Despite the problems four years after the passage of the Interstate Act the Congress Expressway was opened to traffic from the Tri-state Tollway in Hillside east to the Chicago CBD on October 12, 1960, a perfect fall day in what was described by the Chicago Tribune as “the finest fall’s we've had in many years”. The newspaper’s headline the described the day as welcoming ”two spectacular feats of engineering-a mighty highway and a fantastic atomic powerhouse”.  The highway of course was the Congress Expressway and the powerhouse was the Atomic Energy Commission’s largest nuclear energy plant at Dresden, Illinois.  The former was to ”finally become Chicago's newest weapon in the endless battle to speed traffic” and the latter the ” freshest hope for peaceful use of a force that could also wipe out the world”.The ribbon cutting was held at 2:30 in the afternoon at Lombard Avenue in Oak Park.  The festivities were highlighted by a campaigning Governor Stratton’s arrival.  According to the newspaper he provided ”a spectacular baptism to the speaker's stand by using it as a landing pad for the helicopter from which he was campaigning”.  Mayor Daley and Dan Ryan were the other speakers and they extolled the time and lifesaving attributes of the expressway.  Because it was opened a little early (no lights, paved shoulders or landscaping) the speed would be limited to 35 mph, which the Chicago Tribune noted would still yield a 12-18 minute savings in the trip from the Tri-State Tollway to Michigan Avenue.

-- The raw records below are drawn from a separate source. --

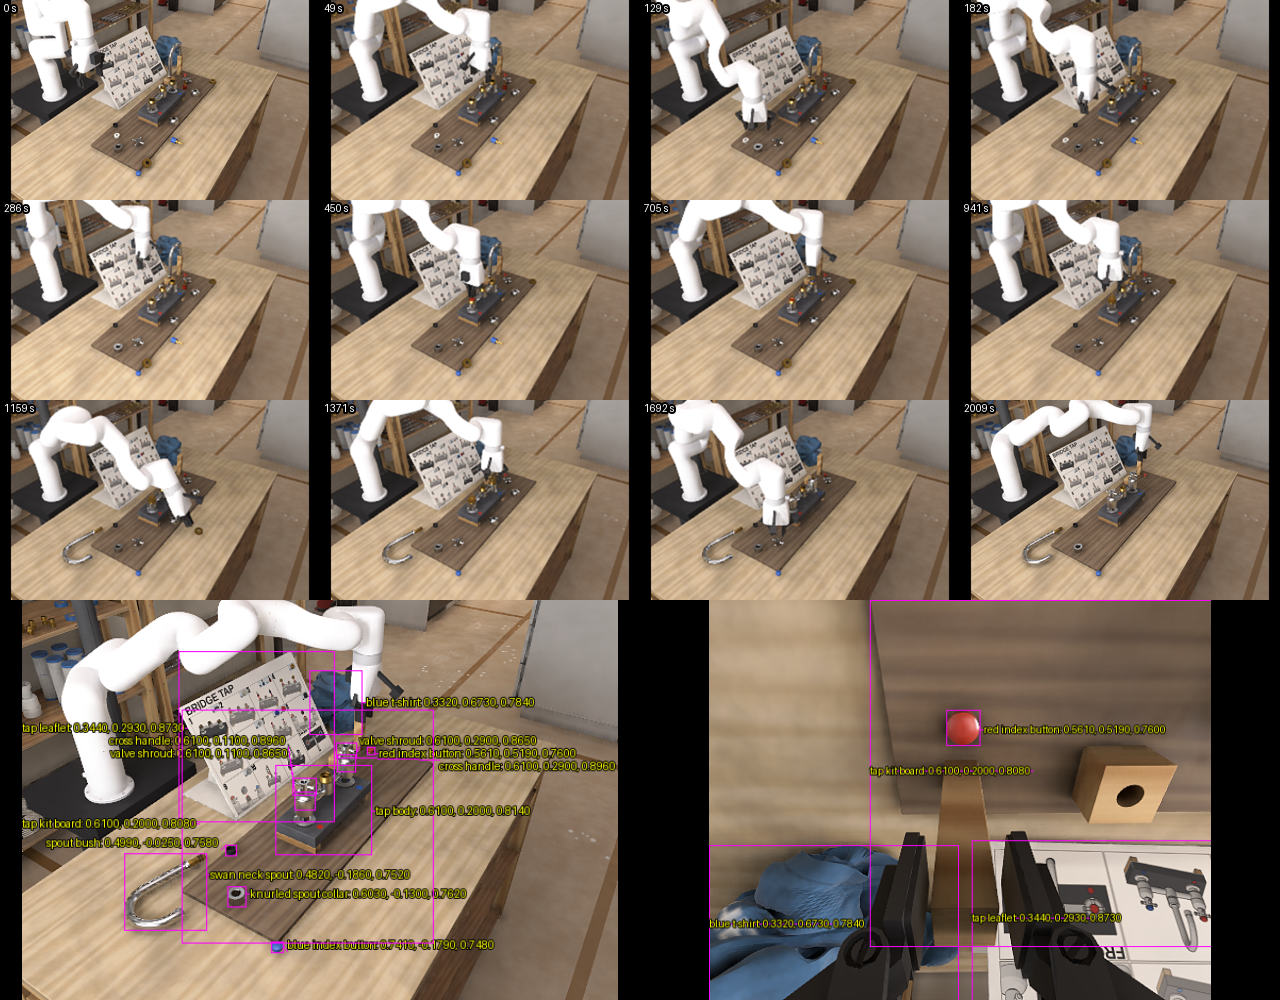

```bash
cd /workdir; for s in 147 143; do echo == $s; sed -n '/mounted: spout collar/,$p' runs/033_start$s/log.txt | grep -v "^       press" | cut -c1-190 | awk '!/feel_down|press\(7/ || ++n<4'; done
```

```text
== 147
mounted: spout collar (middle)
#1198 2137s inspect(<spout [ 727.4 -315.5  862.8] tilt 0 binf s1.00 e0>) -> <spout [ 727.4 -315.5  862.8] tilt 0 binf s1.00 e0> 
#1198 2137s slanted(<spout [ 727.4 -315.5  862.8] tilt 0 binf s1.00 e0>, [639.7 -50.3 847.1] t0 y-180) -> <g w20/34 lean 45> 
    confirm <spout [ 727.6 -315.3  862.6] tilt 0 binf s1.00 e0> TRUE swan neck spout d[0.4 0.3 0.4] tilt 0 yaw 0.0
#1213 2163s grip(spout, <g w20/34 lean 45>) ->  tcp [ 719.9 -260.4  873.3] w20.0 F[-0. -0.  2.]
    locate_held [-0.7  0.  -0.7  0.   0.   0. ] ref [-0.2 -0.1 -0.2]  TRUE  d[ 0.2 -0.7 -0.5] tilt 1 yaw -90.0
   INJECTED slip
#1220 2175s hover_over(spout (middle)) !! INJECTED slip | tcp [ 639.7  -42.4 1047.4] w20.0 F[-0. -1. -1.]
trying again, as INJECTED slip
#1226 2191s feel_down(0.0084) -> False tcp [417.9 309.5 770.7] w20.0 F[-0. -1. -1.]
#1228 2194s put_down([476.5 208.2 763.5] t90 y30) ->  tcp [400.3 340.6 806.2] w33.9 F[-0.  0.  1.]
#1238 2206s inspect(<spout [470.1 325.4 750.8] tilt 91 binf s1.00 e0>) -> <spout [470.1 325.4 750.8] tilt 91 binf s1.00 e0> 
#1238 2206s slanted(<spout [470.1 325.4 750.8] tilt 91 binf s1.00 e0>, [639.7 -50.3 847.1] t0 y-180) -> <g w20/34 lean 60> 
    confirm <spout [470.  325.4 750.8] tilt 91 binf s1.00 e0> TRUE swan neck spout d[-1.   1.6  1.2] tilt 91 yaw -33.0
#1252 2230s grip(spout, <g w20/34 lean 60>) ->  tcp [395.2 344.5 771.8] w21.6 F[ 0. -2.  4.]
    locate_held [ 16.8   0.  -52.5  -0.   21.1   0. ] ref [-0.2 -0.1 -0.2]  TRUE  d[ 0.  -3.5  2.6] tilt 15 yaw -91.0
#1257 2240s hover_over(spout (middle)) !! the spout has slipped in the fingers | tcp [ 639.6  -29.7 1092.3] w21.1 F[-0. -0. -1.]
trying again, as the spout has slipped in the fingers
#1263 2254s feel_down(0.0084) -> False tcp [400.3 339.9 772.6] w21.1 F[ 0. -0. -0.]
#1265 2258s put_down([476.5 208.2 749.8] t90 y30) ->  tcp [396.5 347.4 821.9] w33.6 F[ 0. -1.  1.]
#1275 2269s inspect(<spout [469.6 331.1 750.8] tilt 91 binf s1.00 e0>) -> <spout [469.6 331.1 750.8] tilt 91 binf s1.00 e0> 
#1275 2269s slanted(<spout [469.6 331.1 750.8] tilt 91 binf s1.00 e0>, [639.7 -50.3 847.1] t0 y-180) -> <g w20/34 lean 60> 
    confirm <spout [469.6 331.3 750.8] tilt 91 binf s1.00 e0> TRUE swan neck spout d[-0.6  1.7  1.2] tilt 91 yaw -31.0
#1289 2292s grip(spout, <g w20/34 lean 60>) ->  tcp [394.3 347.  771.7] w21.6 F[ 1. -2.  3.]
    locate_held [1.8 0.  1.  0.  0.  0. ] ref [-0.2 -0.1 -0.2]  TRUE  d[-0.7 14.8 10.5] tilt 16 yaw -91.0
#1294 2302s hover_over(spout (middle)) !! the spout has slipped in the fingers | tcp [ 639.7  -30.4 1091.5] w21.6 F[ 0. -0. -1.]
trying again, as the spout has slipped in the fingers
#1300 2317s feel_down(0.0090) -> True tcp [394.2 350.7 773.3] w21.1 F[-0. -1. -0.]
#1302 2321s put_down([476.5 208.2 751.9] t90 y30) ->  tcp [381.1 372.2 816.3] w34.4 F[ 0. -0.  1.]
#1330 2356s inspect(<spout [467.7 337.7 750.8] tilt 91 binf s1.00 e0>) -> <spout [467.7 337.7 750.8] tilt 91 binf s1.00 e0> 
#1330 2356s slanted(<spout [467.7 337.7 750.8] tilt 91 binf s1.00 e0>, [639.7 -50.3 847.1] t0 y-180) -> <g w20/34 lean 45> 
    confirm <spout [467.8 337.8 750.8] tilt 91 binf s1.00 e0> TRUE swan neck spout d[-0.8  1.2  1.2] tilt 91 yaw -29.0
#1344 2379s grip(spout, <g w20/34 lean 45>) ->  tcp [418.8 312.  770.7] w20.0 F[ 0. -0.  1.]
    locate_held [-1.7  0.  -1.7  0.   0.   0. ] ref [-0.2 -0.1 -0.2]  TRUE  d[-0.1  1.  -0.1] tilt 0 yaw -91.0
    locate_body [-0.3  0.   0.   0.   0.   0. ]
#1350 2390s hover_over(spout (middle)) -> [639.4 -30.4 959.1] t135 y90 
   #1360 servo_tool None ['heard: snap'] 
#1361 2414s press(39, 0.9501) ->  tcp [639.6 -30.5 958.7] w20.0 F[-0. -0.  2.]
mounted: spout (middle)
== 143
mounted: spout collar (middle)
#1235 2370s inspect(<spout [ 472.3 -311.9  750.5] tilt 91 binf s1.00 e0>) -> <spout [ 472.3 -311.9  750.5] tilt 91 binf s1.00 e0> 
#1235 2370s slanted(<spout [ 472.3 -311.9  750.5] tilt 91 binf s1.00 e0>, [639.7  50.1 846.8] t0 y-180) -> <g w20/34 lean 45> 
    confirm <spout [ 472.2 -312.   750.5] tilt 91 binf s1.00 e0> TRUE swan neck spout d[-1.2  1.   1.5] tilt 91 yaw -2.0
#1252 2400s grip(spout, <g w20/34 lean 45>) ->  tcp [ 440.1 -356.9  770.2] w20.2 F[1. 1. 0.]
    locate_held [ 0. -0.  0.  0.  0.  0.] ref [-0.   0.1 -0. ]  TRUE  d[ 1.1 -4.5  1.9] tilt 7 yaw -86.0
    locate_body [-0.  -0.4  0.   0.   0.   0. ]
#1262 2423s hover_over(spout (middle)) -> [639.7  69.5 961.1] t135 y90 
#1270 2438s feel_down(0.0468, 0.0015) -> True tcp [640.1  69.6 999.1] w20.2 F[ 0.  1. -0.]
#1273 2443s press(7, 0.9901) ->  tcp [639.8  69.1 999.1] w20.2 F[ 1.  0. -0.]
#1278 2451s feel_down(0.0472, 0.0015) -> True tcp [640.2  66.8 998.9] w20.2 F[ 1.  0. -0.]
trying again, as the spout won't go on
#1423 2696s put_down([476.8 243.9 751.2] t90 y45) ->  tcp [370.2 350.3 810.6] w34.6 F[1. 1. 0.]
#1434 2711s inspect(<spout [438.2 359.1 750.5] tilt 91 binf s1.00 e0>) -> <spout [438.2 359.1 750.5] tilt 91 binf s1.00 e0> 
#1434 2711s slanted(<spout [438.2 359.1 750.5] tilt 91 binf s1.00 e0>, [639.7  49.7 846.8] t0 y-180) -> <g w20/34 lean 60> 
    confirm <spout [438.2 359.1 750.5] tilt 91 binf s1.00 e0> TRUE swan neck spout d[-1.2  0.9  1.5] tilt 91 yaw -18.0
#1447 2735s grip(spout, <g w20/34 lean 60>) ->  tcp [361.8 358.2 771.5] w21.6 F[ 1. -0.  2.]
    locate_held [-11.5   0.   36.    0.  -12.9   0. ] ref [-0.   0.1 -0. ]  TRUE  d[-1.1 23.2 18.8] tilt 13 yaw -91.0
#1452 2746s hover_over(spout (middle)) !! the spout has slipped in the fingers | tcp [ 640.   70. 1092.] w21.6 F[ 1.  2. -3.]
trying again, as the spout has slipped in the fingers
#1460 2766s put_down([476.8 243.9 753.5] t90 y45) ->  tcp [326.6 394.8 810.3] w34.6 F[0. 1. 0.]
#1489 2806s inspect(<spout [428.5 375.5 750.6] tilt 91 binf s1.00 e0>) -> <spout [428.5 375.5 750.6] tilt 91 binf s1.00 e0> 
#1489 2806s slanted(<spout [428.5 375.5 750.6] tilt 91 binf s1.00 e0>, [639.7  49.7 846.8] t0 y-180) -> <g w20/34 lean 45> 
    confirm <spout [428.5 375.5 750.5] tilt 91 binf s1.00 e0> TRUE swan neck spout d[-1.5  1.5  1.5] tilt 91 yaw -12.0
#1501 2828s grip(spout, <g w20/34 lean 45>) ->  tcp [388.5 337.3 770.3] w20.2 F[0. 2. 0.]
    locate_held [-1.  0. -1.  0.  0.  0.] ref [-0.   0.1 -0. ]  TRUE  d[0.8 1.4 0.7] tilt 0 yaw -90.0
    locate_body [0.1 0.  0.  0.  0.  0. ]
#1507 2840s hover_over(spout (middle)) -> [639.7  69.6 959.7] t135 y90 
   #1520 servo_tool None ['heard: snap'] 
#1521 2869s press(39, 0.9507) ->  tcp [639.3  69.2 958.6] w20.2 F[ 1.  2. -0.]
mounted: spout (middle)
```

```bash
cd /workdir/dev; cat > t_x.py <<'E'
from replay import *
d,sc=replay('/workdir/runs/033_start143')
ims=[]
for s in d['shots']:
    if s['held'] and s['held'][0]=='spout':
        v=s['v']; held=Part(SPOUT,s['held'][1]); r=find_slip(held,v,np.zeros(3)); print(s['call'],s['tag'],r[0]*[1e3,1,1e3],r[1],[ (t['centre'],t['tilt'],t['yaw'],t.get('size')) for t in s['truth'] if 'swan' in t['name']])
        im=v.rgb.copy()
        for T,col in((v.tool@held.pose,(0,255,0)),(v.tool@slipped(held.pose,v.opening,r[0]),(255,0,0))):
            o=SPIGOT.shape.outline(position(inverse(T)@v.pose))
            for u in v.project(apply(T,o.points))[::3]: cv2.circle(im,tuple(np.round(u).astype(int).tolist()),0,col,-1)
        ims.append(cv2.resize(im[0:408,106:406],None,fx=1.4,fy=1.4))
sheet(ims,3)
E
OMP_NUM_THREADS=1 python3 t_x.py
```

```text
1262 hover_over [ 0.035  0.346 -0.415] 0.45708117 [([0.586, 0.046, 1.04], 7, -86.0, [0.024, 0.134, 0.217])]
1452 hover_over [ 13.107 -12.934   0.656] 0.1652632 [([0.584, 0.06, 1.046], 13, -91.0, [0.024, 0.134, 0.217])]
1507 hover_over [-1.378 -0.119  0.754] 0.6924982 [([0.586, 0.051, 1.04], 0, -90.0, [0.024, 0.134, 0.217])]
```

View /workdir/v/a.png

As Mike Hartigan points out in his description of the genesis of the IDOT Minutemen the Congress Expressway was opened to traffic but not finished.  He says a major incomplete item was the shoulders near Harlem Avenue where an 8-inch drop existed at the edge of the traffic pavement.  Mike says the state construction Superintendent Zig Ziejewski, aware of the problem called him and suggested that “some type of safety patrol” be organized to help motorist and assist the Chicago Police with disabled cars on the section without shoulders from Central to First Avenues.  After a conversation with Bob Zralek, who had organized a similar operation during the reconstruction of Lake Shore Drive, Mike put together a proposal for a patrol using existing department equipment and resources.  Roger Nusbaum, District 10 Expressway Engineer approved the plan and the initial patrol was in operation by mid-October of 1960 when the expressway opened.  The patrol was so successful and garnered such a positive response by the motoring public that by 1961 under Mike's tutelage and with the dedication of folks like Charlie McLean and Cliff Scherer the Expressway Minutemen would become permanent and would patrol all of the expressways that were and would be opened.  This history written by Mike Hartigan and entitled IDOT Expressway Traffic Patrol-“The Minutemen” contains a plethora of details on how the Minutemen came to be, how they got their name and anecdotes about some of the interesting people and events of the expressway traffic patrol.

With the October 1960 opening of the last two sections from Central to Des Plaines Avenue the Congress Expressway was complete west to the Tri-State.  The work that had begun on August 5, 1942, when the Chicago Department of Subways and Superhighways was authorized to acquire nine parcels of right-of-way for the Westside Superhighway, was over.  In the eighteen years that had passed much had changed.  Nevertheless this expressway, always the first priority of the city, was the first Chicago radial expressway completed even if it only preceded the completion of the Northwest Expressway by one month.